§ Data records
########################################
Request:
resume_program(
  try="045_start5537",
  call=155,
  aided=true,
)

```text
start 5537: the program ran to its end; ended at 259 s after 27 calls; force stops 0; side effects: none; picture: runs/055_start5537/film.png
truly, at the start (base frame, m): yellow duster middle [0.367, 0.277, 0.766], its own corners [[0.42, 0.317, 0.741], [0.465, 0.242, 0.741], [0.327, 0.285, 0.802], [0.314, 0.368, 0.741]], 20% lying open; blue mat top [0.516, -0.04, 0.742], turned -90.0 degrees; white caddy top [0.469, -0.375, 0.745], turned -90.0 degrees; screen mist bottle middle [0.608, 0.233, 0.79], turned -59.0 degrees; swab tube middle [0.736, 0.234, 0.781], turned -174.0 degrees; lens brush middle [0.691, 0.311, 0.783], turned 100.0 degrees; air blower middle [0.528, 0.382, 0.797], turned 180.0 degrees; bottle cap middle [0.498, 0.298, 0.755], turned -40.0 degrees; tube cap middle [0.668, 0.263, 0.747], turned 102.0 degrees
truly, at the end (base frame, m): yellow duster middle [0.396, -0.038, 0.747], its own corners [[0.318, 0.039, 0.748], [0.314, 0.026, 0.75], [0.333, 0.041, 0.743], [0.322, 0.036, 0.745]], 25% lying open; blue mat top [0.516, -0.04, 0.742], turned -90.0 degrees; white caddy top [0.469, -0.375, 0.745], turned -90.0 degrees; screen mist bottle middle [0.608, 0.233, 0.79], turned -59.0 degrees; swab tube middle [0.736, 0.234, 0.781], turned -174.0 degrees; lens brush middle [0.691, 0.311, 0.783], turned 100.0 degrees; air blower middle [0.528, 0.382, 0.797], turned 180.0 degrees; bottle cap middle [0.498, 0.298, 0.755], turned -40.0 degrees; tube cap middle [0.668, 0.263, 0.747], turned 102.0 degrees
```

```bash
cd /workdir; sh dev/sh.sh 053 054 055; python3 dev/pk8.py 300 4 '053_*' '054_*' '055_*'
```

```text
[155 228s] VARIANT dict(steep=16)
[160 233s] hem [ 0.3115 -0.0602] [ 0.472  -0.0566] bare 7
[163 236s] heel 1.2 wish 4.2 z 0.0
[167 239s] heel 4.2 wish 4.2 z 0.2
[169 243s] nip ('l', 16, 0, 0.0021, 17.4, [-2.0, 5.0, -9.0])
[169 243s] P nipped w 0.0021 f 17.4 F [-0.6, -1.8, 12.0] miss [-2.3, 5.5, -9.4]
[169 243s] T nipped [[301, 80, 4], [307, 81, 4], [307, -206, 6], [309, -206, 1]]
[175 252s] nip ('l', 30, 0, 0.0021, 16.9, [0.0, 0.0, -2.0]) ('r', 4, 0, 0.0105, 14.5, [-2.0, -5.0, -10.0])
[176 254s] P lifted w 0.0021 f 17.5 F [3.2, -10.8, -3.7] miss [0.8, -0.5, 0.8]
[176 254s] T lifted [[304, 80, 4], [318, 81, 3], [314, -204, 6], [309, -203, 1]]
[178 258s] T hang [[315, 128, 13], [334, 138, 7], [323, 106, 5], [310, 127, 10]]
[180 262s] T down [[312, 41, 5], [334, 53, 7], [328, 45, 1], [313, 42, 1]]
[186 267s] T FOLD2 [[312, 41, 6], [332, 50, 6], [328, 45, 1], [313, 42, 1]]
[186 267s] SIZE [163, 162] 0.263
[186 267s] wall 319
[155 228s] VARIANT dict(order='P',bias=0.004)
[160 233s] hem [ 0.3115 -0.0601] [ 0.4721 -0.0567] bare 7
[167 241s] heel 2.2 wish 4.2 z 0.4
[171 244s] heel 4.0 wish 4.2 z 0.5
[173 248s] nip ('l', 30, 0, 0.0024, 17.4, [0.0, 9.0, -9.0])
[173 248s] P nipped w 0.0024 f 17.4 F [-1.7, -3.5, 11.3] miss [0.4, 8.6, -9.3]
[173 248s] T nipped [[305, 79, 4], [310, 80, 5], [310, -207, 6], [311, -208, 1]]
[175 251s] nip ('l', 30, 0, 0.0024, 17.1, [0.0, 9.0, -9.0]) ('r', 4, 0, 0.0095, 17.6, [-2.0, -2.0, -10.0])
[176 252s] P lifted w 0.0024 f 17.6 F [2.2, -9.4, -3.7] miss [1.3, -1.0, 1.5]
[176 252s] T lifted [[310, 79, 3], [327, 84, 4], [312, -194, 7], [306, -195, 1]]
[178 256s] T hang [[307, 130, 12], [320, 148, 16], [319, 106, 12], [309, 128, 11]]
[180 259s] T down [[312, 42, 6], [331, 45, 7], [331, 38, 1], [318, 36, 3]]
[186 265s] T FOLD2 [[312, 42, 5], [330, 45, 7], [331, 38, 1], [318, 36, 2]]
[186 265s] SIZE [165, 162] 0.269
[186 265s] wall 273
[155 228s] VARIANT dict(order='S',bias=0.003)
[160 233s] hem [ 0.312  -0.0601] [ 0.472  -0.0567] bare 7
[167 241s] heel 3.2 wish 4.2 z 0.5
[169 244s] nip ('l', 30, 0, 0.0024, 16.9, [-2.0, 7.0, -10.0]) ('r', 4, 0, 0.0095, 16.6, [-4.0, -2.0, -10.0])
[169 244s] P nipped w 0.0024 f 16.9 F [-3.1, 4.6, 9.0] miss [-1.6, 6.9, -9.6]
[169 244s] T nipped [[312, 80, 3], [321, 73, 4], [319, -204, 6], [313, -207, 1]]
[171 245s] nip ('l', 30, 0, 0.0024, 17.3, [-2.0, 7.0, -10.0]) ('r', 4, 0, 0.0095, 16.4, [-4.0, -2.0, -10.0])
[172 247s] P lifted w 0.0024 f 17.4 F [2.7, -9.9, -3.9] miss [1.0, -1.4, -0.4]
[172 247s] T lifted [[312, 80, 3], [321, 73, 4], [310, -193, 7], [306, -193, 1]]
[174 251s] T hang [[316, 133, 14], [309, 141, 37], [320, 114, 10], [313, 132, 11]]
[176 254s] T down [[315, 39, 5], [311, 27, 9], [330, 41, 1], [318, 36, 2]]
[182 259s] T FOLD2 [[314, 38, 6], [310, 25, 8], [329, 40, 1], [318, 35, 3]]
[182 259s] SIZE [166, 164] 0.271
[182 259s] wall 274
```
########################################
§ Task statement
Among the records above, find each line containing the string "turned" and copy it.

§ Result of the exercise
truly, at the start (base frame, m): yellow duster middle [0.367, 0.277, 0.766], its own corners [[0.42, 0.317, 0.741], [0.465, 0.242, 0.741], [0.327, 0.285, 0.802], [0.314, 0.368, 0.741]], 20% lying open; blue mat top [0.516, -0.04, 0.742], turned -90.0 degrees; white caddy top [0.469, -0.375, 0.745], turned -90.0 degrees; screen mist bottle middle [0.608, 0.233, 0.79], turned -59.0 degrees; swab tube middle [0.736, 0.234, 0.781], turned -174.0 degrees; lens brush middle [0.691, 0.311, 0.783], turned 100.0 degrees; air blower middle [0.528, 0.382, 0.797], turned 180.0 degrees; bottle cap middle [0.498, 0.298, 0.755], turned -40.0 degrees; tube cap middle [0.668, 0.263, 0.747], turned 102.0 degrees
truly, at the end (base frame, m): yellow duster middle [0.396, -0.038, 0.747], its own corners [[0.318, 0.039, 0.748], [0.314, 0.026, 0.75], [0.333, 0.041, 0.743], [0.322, 0.036, 0.745]], 25% lying open; blue mat top [0.516, -0.04, 0.742], turned -90.0 degrees; white caddy top [0.469, -0.375, 0.745], turned -90.0 degrees; screen mist bottle middle [0.608, 0.233, 0.79], turned -59.0 degrees; swab tube middle [0.736, 0.234, 0.781], turned -174.0 degrees; lens brush middle [0.691, 0.311, 0.783], turned 100.0 degrees; air blower middle [0.528, 0.382, 0.797], turned 180.0 degrees; bottle cap middle [0.498, 0.298, 0.755], turned -40.0 degrees; tube cap middle [0.668, 0.263, 0.747], turned 102.0 degrees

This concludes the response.